In orthodontics, we classify patients’ bites into three main categories, based on the relationship of the six-year molars. The categories are Class I, Class II, and Class III.
Class I: The upper and lower six-year molars are well related to each other, where the lower molar is slightly forward relative to the upper molar. Typically, patients with a Class I relationship have upper and lower canines that are well related to each other as well.
Class II: The upper and lower six-year molars are not in an ideal relationship, because the upper molar is too far forward. Typically, patients with a Class II relationship have upper canines that are too far forward relative to lower canines. Also, an “overbite” is characteristic in this type of mouth, where the upper front teeth are protruded and too far in front of the lower front teeth.

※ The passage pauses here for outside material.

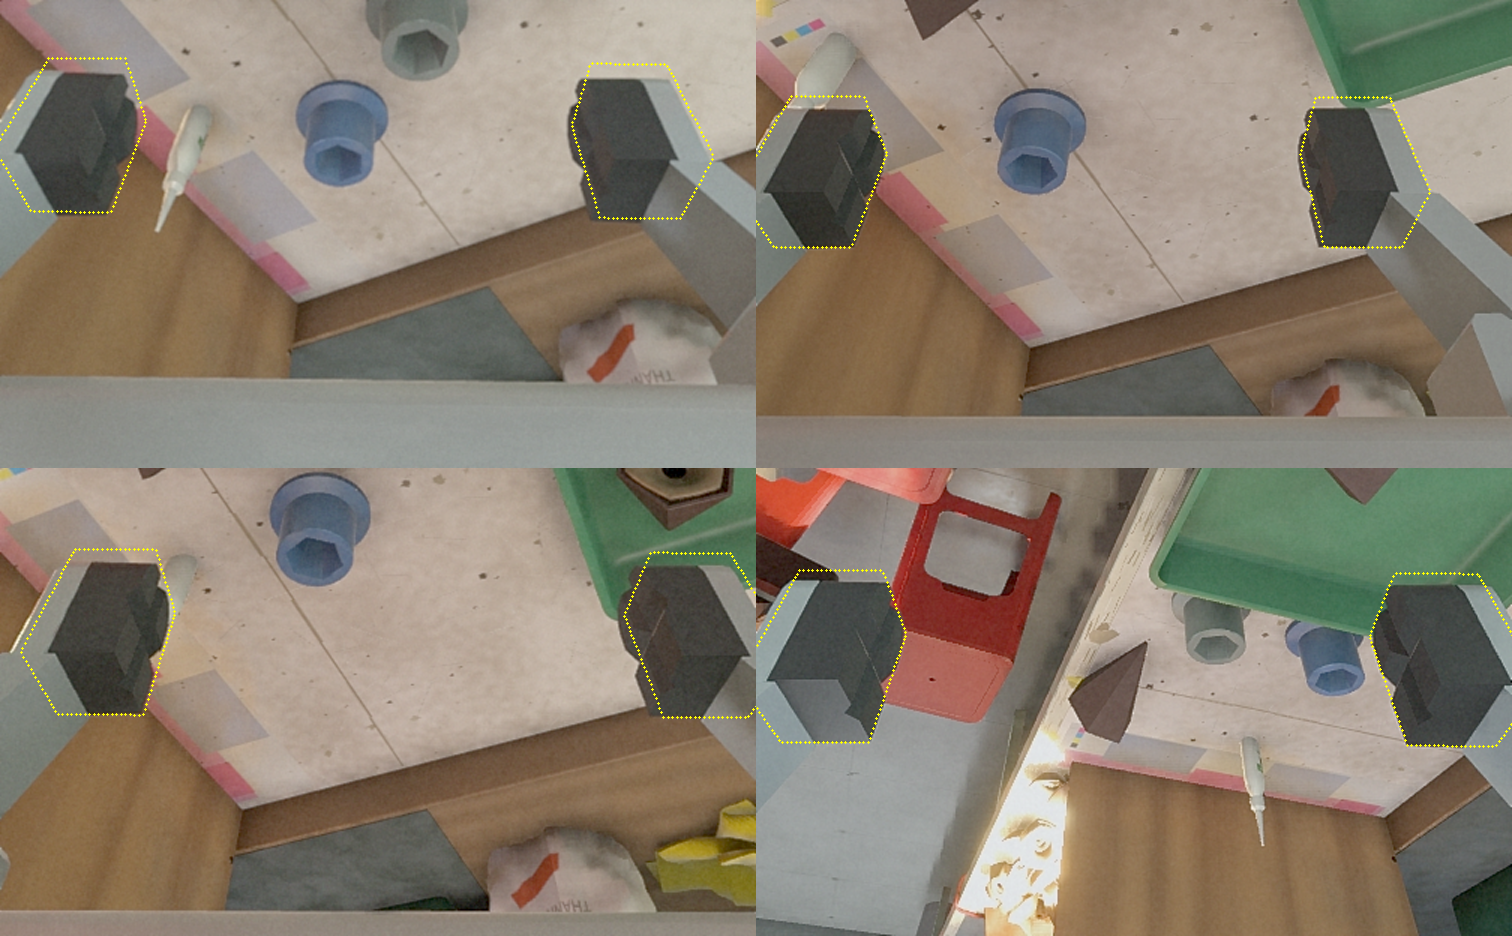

Class III: The upper and lower six-year molars are not in an ideal relationship: specifically, the lower molar is too far forward. Typically, patients with a Class III relationship have lower canines that are too far forward relative to upper canines. Also, an “underbite” is characteristic in this type of bite relationship, and the lower front teeth are in front of the upper front teeth or the lower front teeth are edge-to-edge with the upper front teeth.
In our orthodontic practice located in Norwalk and Westport, we have experienced amazing success using Carriere Correctors for growing patients that fall into the Class II category. Class II relationships are extremely common in our patient population, so we are well versed in Class II orthodontic correction.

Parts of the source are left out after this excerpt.